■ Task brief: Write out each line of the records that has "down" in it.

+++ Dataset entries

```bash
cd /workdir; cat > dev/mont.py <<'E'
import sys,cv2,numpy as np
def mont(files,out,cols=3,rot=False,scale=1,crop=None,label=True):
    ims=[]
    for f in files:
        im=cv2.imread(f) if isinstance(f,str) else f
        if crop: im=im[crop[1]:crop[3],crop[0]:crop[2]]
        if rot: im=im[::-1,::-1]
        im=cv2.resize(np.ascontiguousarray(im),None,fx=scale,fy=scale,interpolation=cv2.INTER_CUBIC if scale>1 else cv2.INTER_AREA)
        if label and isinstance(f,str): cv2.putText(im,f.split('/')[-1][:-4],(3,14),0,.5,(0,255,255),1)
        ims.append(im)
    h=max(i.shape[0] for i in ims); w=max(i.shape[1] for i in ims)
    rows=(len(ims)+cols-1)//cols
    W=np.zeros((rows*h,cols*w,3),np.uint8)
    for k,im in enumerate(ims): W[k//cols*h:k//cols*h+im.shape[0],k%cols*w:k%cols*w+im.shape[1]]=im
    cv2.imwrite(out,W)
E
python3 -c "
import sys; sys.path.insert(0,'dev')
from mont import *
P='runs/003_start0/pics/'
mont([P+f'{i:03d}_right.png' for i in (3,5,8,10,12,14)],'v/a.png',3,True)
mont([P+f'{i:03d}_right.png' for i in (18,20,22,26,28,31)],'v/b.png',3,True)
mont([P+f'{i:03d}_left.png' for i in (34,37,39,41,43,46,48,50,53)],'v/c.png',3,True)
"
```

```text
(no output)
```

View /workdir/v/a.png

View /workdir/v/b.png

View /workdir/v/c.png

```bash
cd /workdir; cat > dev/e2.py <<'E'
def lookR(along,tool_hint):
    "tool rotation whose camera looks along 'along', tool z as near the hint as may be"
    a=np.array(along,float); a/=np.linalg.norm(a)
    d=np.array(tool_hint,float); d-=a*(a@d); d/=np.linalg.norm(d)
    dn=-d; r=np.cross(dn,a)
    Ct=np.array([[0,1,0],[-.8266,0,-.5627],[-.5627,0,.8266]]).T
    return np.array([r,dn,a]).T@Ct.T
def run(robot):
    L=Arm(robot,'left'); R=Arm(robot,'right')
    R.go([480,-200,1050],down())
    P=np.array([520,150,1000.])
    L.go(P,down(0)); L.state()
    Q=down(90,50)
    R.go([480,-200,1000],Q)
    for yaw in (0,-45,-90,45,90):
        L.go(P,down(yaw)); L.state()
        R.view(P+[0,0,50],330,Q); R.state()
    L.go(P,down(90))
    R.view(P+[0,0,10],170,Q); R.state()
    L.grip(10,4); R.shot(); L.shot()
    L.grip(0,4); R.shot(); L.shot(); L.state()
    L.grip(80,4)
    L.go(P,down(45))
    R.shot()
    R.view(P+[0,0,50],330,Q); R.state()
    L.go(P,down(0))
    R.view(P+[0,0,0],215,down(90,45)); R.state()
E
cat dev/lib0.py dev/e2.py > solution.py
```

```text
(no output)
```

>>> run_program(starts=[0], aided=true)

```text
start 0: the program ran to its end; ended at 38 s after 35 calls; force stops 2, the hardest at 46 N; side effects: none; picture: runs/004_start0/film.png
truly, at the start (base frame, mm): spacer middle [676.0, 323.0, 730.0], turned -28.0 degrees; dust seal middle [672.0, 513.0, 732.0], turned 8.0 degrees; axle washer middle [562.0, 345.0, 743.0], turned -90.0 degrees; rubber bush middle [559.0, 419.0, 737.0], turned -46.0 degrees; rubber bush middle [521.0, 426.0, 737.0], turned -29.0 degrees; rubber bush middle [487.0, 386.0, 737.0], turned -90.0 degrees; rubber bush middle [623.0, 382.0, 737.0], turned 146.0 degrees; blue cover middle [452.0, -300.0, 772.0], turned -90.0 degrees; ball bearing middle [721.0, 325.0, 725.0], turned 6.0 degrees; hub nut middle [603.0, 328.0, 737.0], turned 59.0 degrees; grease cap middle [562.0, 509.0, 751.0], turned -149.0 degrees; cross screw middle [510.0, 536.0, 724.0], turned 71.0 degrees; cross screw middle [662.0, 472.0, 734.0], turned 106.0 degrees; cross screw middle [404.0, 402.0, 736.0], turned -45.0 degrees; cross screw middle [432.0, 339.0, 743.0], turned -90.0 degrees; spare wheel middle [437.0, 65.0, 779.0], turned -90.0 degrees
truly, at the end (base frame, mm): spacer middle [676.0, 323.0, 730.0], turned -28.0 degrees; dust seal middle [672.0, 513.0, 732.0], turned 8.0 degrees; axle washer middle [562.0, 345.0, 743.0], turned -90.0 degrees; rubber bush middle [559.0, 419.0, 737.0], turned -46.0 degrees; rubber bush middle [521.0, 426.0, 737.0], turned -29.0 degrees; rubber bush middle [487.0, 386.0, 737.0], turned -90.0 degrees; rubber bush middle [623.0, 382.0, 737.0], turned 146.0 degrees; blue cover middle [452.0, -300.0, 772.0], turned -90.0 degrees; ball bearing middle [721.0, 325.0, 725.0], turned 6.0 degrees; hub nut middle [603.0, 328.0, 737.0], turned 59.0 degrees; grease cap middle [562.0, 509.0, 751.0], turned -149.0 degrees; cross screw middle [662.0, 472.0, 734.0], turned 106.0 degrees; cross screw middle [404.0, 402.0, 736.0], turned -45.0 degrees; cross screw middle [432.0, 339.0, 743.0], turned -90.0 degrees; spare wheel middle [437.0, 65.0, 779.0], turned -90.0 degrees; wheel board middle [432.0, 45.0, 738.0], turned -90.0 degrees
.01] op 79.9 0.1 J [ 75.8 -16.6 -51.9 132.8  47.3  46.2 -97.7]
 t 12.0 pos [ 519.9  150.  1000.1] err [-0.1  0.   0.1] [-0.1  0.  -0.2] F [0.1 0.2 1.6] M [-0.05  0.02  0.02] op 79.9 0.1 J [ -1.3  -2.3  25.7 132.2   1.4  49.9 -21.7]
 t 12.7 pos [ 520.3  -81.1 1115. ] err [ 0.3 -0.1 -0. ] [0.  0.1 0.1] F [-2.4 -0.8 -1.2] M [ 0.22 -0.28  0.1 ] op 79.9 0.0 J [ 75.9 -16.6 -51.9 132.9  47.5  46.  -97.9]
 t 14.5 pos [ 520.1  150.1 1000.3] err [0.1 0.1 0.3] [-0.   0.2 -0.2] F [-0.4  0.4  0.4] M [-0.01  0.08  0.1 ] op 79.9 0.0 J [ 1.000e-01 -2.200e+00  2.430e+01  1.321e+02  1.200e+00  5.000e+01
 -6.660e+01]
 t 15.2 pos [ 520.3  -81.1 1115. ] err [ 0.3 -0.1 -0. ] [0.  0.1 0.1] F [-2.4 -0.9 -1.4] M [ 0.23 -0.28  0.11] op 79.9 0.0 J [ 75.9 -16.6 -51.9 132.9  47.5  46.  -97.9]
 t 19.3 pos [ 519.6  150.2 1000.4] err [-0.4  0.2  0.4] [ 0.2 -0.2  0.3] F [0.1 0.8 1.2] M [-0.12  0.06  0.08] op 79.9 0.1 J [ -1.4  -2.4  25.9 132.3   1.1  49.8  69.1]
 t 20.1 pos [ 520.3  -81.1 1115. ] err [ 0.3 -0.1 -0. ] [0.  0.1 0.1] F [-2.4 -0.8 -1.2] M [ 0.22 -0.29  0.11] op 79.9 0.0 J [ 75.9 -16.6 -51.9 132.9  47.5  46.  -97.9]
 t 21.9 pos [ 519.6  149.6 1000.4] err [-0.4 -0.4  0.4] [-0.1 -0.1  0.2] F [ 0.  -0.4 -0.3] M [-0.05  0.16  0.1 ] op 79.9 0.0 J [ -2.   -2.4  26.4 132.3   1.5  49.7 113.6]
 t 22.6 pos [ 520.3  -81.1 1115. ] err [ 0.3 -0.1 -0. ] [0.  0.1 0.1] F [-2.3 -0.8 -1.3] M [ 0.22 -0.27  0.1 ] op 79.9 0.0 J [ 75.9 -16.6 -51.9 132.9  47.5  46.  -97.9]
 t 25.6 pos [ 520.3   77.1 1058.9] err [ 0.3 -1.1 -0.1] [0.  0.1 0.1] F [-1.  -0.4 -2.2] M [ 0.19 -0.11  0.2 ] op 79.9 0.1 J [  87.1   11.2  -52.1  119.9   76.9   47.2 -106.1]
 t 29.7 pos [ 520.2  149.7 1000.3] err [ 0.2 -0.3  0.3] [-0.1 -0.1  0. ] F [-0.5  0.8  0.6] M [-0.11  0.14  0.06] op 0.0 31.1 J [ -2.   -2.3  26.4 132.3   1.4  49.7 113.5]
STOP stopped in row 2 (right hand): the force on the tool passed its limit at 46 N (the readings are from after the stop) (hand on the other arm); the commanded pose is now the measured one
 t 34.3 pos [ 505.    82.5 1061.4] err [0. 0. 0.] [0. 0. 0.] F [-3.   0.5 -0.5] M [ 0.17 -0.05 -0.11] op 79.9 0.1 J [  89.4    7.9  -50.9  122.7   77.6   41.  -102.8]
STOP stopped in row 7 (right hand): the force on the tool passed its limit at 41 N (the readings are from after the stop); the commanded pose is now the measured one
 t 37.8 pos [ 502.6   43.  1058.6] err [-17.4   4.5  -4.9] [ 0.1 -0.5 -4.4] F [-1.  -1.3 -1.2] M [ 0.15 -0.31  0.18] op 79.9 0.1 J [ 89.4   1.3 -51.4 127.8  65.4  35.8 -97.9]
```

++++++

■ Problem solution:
    R.go([480,-200,1050],down())
    L.go(P,down(0)); L.state()
    Q=down(90,50)
        L.go(P,down(yaw)); L.state()
    L.go(P,down(90))
    L.go(P,down(45))
    L.go(P,down(0))
    R.view(P+[0,0,0],215,down(90,45)); R.state()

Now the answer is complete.